Le verset de bon augure de conclusion souhaita que les mérites générés par ces débats soient dédiés à la préservation des enseignements du Bouddha et de la doctrine de Djé Tsongkhapa, ainsi qu'à la longue vie de Sa Sainteté.
« Ce genre de débat ne se fait qu'entre Tibétains, réfléchit Sa Sainteté. Au cours des derniers siècles, les enseignants ont transmis cette approche aux étudiants, de génération en génération, trouvant qu’il était tout à fait utile d'analyser la nature de la réalité. Ce n'est pas une technique limitée à la discussion sur certains sujets car elle peut être appliquée à de nombreux autres domaines de recherche. Vous, ici, avez fait de votre mieux et j'aimerais remercier les enseignants et les abbés qui vous ont formés.
« Le monastère de moniales voisin de Djangtchoub Tcheuling a produit plusieurs guéshé-mas. Je l'ai déjà visité, mais il semble peu probable que je puisse y retourner cette fois-ci. Lorsque Shantarakshita établit le vinaya au Tibet, il n'avait pas eu la possibilité d’amener des bhikshounis avec lui, ce qui a eu pour conséquence de l’absence de lignée de guélongmas. Il n'y a cependant aucune différence dans la capacité d’étudier entre les hommes et les femmes.
« De nos jours, l'étude de la logique et la pratique du débat se poursuivent dans les écoles, où l'on désigne désormais l'enseignant concerné non pas comme un enseignant de religion mais comme un enseignant de philosophie. J'aspire vivement à ce que tous, moines, moniales, laïcs jeunes et vieux puissent utiliser la raison et le débat. Les trois sièges d'apprentissage ont préservé cette tradition jusqu'à présent : s'il vous plaît, continuez de le faire.
« Je me souviens que je me trouvais au dernier étage de Drépoung Latchi quand j'ai annoncé que les moniales devraient être encouragées à étudier et à devenir des guéshé-mas. Guyèn Lobsang Nyima demanda : "Comment est-ce possible ?" Je lui ai dit que puisque le Bouddha avait accordé le vœu de bhikshouni aussi bien que celui de bhikshou, il était évident que les moniales devraient elles aussi étudier jusqu'au rang de guéshé.
« Nagarjouna écrivit : "C’est la conceptualisation qui qui est à l’origine du désir, de la haine et de la confusion". Nous croyons à tort que les choses existent telles qu'elles apparaissent. Aujourd'hui, la physique quantique dit que rien n'existe objectivement, tel que cela apparaît. Les émotions perturbatrices surgissent à cause de notre vision exagérée des choses. Mais lorsque nous analysons sans parti pris, nous voyons que les choses n'existent pas telles qu'elles apparaissent. »
Sa Sainteté nota que certains des débats avaient porté sur l'esprit d'éveil de la bodhicitta. Il cita des versets de Shantidéva dans ses louanges :
Si je n'échange pas réellement mon bonheur
Pour les souffrances d’autrui,
Je n'atteindrai pas l'état de Bouddha
Et même dans l’existence cyclique, je n’éprouverai point de joie.

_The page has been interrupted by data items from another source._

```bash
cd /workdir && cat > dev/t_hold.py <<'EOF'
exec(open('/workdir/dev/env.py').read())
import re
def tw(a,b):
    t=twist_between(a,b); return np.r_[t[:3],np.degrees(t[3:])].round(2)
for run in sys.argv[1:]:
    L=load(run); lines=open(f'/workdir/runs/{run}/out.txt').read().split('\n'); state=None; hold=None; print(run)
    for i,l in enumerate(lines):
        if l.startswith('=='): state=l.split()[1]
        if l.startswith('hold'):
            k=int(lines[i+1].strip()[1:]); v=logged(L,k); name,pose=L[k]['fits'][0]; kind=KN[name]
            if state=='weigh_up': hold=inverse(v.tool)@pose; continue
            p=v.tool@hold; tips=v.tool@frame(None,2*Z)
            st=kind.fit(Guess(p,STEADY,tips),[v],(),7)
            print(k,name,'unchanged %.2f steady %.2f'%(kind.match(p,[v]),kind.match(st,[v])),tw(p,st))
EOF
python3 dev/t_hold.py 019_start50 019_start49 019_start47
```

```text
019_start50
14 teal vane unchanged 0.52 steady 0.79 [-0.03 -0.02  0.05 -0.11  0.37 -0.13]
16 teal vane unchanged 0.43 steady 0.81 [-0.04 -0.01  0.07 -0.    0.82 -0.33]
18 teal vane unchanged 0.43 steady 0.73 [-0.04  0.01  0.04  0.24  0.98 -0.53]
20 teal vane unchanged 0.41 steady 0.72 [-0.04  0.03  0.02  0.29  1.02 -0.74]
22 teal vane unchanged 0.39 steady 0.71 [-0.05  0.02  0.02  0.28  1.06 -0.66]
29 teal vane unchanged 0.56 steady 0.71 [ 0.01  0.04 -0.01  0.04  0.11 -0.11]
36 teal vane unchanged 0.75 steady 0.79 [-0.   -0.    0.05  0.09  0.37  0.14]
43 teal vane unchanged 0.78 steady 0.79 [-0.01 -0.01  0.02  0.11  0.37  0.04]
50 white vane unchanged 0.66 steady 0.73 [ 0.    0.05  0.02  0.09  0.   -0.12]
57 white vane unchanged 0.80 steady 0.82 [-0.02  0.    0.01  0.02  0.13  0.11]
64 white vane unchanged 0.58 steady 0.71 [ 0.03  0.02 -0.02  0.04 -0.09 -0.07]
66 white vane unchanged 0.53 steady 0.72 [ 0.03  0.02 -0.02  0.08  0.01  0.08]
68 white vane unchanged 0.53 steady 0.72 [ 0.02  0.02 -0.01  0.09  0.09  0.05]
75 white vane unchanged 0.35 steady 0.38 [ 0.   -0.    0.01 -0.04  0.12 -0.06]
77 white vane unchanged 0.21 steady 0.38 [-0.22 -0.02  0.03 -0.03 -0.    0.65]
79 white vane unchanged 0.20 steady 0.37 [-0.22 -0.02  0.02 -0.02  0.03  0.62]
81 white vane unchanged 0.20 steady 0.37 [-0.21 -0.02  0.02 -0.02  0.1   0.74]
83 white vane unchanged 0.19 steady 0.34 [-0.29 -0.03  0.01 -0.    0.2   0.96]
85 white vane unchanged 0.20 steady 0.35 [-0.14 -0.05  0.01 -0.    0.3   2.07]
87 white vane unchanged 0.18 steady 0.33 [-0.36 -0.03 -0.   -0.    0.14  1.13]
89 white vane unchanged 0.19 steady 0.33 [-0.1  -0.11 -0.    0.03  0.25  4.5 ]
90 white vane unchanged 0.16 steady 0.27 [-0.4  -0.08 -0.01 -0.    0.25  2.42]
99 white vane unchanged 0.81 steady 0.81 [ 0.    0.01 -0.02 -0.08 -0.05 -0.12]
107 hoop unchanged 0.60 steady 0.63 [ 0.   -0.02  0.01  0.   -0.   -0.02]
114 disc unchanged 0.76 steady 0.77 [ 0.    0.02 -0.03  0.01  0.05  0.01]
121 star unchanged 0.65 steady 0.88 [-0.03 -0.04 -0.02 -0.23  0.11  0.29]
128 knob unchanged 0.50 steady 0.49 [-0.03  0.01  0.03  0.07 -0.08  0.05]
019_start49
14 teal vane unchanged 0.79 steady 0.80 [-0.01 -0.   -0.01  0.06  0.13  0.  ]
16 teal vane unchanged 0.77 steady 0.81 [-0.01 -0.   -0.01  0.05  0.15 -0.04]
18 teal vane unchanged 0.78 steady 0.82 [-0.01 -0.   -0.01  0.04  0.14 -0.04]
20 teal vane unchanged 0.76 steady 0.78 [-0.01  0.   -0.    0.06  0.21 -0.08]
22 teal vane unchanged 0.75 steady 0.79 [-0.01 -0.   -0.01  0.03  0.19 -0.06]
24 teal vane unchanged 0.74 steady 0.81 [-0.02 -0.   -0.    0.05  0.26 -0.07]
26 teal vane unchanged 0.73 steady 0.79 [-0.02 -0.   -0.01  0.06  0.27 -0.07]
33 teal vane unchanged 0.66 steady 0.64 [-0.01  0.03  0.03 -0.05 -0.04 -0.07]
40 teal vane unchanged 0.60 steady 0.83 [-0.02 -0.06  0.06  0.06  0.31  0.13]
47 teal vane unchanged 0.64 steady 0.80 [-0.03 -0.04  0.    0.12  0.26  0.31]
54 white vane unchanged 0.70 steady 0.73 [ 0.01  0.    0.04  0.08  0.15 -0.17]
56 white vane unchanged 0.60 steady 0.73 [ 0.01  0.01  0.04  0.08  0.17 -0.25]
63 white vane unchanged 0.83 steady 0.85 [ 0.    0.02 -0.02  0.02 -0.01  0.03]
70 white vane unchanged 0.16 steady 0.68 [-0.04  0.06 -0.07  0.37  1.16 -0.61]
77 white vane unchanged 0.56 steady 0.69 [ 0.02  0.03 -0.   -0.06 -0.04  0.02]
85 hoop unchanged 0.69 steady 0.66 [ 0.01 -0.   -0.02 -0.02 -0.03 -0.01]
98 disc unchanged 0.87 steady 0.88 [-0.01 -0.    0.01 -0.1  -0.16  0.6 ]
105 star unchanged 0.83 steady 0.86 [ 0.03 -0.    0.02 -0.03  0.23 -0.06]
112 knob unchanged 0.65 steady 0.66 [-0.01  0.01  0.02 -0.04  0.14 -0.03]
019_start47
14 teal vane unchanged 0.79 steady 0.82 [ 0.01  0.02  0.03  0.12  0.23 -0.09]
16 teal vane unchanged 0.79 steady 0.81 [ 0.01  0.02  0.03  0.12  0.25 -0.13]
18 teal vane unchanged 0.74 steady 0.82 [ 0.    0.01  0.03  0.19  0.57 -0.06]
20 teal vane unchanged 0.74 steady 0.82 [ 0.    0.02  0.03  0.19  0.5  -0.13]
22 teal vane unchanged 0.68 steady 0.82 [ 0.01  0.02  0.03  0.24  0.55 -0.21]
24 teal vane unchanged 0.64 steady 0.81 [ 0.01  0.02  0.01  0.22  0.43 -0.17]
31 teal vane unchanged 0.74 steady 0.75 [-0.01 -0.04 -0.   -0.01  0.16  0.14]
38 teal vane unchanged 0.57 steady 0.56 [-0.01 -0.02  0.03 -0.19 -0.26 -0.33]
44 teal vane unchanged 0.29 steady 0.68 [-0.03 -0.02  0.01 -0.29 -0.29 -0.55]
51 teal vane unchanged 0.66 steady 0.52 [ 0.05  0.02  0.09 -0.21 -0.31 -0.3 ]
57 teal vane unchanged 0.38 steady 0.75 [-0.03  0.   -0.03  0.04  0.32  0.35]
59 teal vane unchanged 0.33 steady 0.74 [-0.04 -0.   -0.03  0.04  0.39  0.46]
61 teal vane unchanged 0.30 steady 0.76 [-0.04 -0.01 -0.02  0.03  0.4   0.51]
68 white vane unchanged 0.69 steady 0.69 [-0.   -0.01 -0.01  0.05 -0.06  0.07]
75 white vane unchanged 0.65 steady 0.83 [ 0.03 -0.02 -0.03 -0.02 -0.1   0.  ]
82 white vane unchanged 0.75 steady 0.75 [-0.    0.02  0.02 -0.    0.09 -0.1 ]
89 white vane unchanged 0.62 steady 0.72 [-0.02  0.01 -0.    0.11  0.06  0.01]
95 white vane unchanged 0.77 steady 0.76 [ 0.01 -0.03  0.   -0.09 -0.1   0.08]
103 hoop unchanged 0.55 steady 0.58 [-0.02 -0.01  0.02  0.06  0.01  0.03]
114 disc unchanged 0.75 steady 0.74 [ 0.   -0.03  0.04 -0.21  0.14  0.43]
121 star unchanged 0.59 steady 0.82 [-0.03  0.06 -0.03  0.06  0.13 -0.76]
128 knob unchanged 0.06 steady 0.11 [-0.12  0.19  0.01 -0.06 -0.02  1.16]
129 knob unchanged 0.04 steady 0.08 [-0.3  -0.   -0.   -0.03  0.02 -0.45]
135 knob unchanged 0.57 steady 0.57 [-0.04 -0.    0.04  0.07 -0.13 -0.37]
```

Toute la joie contenue dans le monde
Est née du souhait du bonheur d’autrui.
Toute la misère contenue dans le monde
Naît de vouloir du plaisir pour soi-même.
L'Offrande au maître spirituel (Lama Tcheupa) va également dans ce sens :
Comprenant que cette maladie chronique de l'égoïsme
Est la cause des souffrances non désirées,
J’implore votre grâce afin de blâmer, haïr et détruire
Le puissant démon de l'appréhension d’un soi.
Chérir ses mères et chercher à les établir dans la félicité
Est le passage vers des qualités infinies.
Quand bien même ces êtres se dresseraient-ils en ennemis contre moi,
J’implore votre grâce afin de les aimer plus encore que ma propre vie.
L’essence de tous ces versets exprime que le fait d'agir en se préoccupant d’autrui est une source fondamentale de bonheur et de bien-être. Sa Sainteté conclut en encourageant les moines à se rappeler que ce n'est que par l'étude et la pratique que les enseignements du Bouddha perdureront.